Wednesday, September 15, 2010

Warren Buffet says.........

Here's what the richest man in America said about the Residential real estate market. I found this on the http://www.resultsinvestmentrealty.com/ website. Just click on their link for more great news. Credit Carisa at BIC with this blog.

Thursday, March 04, 2010

Is Warren Buffet Right about Residential Real Estate?


He's affectionately known as the Oracle of Omaha. So when billionaire investor Warren Buffett dropped a few choice words about the real estate market into his annual letter to shareholders in his company Berkshire Hathaway Inc., beleaguered homeowners across the nation did a little happy dance.

The reason was simple: Warren Buffett predicted that the protracted real estate slump would end some time in 2011. "Within a year or so, residential housing problems should largely behind us," he wrote on February 27 in his letter. "Prices will remain far below 'bubble' levels, of course, but for every seller or lender hurt by this there will be a buyer who benefits."
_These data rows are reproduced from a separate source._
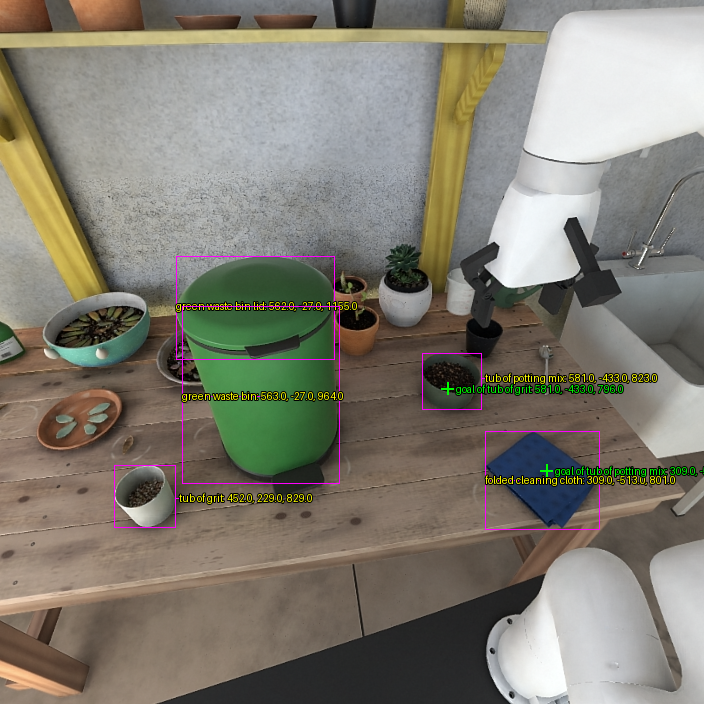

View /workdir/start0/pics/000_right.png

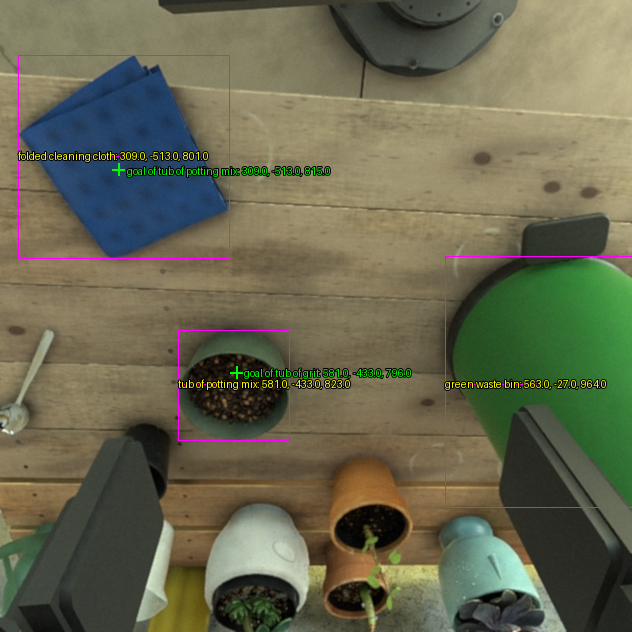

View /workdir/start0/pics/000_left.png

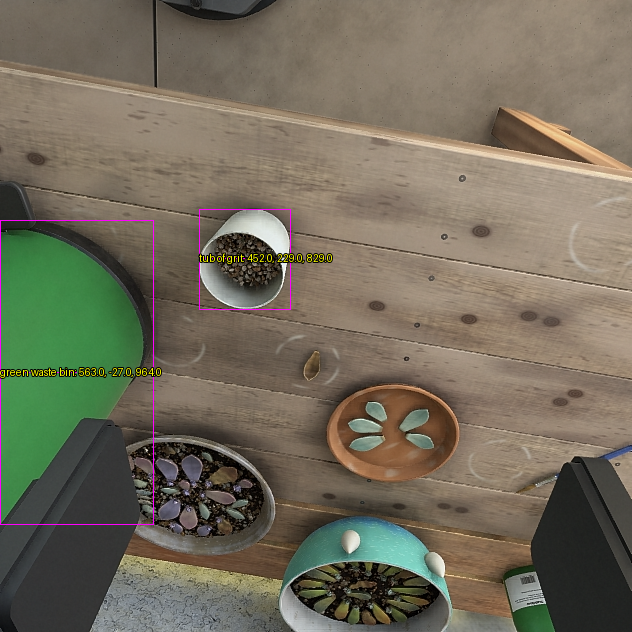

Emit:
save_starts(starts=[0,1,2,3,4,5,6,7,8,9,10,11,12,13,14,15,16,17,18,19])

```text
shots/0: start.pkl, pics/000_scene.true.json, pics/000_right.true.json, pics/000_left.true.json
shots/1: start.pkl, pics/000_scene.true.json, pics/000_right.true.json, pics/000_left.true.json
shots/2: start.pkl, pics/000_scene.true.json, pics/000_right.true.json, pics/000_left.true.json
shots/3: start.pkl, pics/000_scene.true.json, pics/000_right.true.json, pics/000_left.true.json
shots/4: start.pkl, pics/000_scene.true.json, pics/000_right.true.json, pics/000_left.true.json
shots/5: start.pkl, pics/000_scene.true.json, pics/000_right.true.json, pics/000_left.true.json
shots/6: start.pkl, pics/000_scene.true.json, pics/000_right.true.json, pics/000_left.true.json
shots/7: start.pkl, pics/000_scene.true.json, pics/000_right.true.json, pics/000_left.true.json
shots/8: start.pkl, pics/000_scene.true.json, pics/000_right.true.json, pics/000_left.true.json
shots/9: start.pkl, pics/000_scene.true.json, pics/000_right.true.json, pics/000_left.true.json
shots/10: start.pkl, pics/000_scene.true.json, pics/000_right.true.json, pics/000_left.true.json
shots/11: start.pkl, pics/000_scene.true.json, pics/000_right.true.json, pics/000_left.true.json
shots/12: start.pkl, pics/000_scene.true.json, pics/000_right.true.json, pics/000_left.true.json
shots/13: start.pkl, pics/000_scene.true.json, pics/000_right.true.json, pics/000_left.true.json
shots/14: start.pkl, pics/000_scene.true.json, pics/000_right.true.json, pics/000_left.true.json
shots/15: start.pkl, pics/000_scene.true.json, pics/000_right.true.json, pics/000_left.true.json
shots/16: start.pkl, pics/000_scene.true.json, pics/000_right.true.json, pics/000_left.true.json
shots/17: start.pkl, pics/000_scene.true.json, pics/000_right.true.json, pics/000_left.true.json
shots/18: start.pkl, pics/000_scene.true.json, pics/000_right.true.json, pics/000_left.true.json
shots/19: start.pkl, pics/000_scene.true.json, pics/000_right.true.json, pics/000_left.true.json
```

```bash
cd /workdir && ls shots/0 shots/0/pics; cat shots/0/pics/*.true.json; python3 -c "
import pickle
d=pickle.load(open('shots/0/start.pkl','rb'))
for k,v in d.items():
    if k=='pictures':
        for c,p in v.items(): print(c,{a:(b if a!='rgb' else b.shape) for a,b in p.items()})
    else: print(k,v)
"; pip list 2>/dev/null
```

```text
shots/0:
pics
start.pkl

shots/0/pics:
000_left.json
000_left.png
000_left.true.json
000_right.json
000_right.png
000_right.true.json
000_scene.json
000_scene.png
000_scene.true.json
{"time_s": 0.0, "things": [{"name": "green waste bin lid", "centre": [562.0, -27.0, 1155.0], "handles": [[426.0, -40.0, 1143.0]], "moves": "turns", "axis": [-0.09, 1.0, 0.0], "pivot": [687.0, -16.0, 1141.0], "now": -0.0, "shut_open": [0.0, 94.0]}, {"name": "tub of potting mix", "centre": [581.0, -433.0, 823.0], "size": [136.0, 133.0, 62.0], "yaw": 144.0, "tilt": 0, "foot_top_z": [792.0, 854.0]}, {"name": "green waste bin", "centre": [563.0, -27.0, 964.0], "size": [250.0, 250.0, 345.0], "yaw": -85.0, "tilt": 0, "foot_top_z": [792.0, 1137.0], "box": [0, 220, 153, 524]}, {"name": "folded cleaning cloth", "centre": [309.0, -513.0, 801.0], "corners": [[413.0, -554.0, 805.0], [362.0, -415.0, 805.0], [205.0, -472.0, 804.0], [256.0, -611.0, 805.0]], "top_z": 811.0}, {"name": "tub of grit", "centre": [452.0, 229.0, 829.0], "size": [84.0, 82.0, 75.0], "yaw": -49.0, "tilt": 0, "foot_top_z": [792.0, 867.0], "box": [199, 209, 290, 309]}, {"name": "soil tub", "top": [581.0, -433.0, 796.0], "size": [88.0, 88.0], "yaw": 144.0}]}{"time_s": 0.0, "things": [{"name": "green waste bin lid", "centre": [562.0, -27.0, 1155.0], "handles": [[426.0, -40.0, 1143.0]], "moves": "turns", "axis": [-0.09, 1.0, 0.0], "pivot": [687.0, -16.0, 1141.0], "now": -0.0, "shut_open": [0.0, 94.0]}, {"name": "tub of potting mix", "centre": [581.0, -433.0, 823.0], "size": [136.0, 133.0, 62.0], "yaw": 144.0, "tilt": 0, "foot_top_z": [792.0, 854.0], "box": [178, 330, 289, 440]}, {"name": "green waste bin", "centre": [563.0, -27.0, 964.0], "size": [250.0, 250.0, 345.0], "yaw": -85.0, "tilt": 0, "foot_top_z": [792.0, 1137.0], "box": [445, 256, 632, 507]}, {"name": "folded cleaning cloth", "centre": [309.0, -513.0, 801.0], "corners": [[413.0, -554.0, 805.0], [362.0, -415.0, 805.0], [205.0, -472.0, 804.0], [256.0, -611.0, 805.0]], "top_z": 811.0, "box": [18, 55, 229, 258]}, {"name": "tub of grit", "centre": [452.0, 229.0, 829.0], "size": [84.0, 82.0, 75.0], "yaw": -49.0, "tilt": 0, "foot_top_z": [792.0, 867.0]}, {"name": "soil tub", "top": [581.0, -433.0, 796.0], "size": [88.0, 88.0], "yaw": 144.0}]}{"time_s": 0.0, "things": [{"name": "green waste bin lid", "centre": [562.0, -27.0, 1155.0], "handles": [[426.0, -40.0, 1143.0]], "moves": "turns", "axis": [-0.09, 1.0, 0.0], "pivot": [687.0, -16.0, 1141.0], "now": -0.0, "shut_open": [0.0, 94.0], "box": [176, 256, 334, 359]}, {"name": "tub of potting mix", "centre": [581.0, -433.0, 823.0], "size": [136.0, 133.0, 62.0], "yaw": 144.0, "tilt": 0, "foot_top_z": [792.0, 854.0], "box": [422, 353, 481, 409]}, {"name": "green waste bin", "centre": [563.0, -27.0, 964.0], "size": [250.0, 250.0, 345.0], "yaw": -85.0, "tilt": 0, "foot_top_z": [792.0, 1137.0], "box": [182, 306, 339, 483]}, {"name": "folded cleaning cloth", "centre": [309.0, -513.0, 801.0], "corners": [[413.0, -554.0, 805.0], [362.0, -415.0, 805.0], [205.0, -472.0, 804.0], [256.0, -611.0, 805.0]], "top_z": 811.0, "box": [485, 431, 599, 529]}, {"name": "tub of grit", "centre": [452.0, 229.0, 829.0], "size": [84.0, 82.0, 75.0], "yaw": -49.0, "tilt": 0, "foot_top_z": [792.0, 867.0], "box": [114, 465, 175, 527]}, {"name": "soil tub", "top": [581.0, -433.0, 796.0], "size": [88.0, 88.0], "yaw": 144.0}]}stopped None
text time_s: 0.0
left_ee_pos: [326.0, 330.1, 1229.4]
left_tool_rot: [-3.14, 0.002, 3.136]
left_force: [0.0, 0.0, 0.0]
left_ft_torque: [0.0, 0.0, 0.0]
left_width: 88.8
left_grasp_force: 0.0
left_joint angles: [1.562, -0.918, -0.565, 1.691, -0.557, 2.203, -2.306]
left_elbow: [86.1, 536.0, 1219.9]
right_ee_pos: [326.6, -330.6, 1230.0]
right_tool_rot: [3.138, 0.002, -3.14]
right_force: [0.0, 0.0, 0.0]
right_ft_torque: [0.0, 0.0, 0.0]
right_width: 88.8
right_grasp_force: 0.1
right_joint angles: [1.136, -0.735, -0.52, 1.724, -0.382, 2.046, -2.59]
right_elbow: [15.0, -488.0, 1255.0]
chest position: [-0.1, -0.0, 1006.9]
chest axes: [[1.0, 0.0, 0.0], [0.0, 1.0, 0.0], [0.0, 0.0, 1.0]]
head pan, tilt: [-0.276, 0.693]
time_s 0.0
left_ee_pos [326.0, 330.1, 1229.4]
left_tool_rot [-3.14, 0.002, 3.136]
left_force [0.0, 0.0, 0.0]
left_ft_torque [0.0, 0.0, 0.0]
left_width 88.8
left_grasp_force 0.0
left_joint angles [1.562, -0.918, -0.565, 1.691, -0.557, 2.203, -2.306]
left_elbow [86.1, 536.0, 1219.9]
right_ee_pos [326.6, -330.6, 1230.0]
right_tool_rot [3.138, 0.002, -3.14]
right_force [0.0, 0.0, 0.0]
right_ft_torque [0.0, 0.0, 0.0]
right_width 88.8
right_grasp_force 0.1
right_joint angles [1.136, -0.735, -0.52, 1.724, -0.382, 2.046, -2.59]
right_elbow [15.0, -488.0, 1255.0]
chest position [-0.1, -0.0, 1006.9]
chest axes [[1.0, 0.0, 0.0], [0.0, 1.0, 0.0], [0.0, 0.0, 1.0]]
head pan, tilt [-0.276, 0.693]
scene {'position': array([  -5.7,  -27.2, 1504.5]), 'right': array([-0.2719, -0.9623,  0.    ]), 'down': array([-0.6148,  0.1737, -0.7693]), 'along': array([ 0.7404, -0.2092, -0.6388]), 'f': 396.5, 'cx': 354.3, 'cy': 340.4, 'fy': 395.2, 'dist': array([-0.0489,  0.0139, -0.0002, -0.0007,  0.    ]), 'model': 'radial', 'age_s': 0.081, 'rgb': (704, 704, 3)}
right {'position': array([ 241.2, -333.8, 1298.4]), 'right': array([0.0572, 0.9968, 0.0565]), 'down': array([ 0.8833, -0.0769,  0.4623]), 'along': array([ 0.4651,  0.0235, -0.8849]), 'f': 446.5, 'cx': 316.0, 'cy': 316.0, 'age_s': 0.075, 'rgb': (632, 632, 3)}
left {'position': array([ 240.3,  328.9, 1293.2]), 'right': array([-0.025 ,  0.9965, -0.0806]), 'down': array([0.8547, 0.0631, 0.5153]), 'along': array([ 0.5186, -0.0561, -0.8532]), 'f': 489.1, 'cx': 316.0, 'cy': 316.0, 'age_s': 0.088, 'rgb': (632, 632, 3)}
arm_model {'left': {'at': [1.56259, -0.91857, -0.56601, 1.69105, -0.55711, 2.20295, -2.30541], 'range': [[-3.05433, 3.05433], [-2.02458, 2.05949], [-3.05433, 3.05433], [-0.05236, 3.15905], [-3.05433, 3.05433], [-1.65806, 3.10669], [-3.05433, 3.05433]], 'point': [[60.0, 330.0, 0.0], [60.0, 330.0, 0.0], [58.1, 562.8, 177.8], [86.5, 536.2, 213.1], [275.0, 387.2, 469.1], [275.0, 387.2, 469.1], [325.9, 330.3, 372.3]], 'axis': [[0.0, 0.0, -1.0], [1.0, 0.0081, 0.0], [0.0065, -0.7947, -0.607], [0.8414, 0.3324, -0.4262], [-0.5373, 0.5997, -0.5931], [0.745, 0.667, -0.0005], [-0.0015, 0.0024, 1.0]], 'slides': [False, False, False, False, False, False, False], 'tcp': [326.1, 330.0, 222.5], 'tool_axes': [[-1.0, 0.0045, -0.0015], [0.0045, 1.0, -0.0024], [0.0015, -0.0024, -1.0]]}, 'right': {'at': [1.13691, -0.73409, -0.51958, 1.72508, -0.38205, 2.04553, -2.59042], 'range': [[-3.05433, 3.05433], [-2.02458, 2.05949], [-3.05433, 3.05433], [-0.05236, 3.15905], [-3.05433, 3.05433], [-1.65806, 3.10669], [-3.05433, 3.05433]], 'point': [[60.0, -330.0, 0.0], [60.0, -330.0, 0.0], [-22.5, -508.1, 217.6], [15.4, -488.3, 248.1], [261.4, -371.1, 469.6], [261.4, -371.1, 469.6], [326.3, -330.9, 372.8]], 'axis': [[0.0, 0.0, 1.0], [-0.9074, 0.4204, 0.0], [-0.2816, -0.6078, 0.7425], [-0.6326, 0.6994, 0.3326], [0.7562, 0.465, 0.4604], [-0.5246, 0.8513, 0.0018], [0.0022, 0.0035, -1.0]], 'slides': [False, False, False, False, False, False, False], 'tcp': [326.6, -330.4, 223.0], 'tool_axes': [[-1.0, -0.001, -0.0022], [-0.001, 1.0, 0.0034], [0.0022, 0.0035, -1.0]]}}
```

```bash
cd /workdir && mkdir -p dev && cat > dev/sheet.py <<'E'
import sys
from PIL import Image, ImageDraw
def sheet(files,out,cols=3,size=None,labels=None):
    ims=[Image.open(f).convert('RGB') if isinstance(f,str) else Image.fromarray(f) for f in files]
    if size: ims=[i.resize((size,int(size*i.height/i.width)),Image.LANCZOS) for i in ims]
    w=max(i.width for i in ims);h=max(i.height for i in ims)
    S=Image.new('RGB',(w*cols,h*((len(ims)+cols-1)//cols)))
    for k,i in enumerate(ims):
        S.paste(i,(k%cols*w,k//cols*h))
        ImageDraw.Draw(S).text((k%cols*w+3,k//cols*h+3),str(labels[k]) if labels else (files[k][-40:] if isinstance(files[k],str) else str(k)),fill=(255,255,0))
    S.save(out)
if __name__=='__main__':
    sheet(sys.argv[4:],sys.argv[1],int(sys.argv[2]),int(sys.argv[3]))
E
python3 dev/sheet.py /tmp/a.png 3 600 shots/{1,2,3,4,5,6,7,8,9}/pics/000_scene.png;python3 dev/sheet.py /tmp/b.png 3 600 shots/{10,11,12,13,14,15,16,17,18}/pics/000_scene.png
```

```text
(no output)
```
While Buffett built his empire by betting on industries and companies he felt were undervalued, he has also made a few bad bets, as well. Indeed, reading between the lines of his investor's letter, hopeful housing watchers might proceed with caution.

Buffett, who was named the richest person in the world in 2008 by Forbes magazine with $62 billion, has a personal interest in seeing the residential real estate market recover. Berkshire Hathaway owns a real estate brokerage, a pre-fabricated home manufacturer, and other makers of products used to build homes. All of these investments were hammered during the housing crisis of the past two years. Clayton Homes, the pre-fab home company, saw its profits before taxes drop 9 percent last year.

In his letter, Buffett was frank about the dim prospects for new construction. "People thought it was good news a few years back when housing starts -- the supply side of the picture -- were running about 2 million annually," he wrote. "But household formations -- the demand side -- only amounted to about 1.2 million." With characteristic humor, Buffett said the only ways to correct that imbalance were for the U.S. to "blow up a lot of houses," "speed up householder formations by, say, encouraging teenagers to cohabitate," or to pull back on home construction.

Buffett's point is that housing values are at historic lows, which will induce more home shoppers to become buyers. But the troubles of the hundreds of thousands of people who owe more on their mortgages than their homes are worth won't be solved by a slight uptick in sales.

Buffett has always prided himself on investing when other investors are running scared. Last year's purchase of Burlington Northern Santa Fe Railroad is a good example. But Buffett's purchases of reinsurance firm General Re and corporate jet company NetJets both resulted huge losses. But this is a strategy available mostly to people with deep pockets, who can afford to make a mistake once in a while.

The key to the housing market, as Buffett would likely agree, is timing. Buy low and sell high works in any market. Just as Buffett did: He still lives in the same 5-bedroom stucco house he bought in Omaha, left, in 1958 for $31,500. Of course, it's now worth an estimated $700,000. That's appreciation we can relate to.